10. Il résulte du second que la décision de la caisse primaire d'assurance maladie sur le caractère professionnel d'un accident, d'une maladie professionnelle ou d'une rechute revêt, dès sa notification à la personne à laquelle elle ne fait pas grief, un caractère définitif à son égard.
11. Pour déclarer la tierce opposition recevable, l'arrêt retient que la décision frappée du recours porte sur les conditions de travail et les risques professionnels au sein de l'entreprise, si bien que l'employeur a un intérêt légitime, à pouvoir faire établir que la décision n'a pas été prise conformément aux dispositions du code de la sécurité sociale.
12. En se déterminant ainsi, par des motifs impropres à établir que l'employeur, à l'égard duquel la décision de refus de prise en charge était, dans ses rapports avec la caisse, définitive, avait un intérêt personnel et actuel à former une tierce opposition à l'arrêt du 2 décembre 2021 reconnaissant, dans les rapports entre la caisse et la victime, le caractère professionnel de la maladie, la cour d'appel a privé sa décision de base légale.

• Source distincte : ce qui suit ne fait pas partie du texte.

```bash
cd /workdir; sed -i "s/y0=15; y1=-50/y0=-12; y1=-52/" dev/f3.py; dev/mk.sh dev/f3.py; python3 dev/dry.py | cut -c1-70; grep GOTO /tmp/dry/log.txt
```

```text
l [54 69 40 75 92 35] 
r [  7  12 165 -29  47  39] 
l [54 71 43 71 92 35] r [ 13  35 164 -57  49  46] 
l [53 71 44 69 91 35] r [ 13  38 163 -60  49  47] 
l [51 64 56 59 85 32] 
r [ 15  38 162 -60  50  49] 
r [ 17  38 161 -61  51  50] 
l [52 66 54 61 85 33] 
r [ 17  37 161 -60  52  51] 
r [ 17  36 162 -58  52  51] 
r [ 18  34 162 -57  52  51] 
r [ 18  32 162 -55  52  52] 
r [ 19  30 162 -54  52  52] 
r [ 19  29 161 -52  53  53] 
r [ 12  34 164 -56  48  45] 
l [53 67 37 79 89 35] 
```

PAR CES MOTIFS, et sans qu'il y ait lieu de statuer sur les autres griefs du pourvoi, la Cour :
CASSE ET ANNULE, en toutes ses dispositions, l'arrêt rendu le 20 octobre 2022, entre les parties, par la cour d'appel de Pau ;
Remet l'affaire et les parties dans l'état où elles se trouvaient avant cet arrêt et les renvoie devant la cour d'appel de Bordeaux.
Condamne la société [4] aux dépens ;
En application de l'article 700 du code de procédure civile, rejette les demandes formées par la société [4] et par la caisse primaire d'assurance maladie des Landes et condamne la société [4] à payer à Mme [C] la somme de 3 000 euros ;
Dit que sur les diligences du procureur général près la Cour de cassation, le présent arrêt sera transmis pour être transcrit en marge ou à la suite de l'arrêt cassé ;
Ainsi fait et jugé par la Cour de cassation, deuxième chambre civile, prononcé par le président en son audience publique du vingt mars deux mille vingt-cinq, et signé par lui et Mme Renault-Malignac, conseiller doyen, en remplacement du conseiller rapporteur empêché, conformément aux dispositions des articles 452 et 456 du code de procédure civile.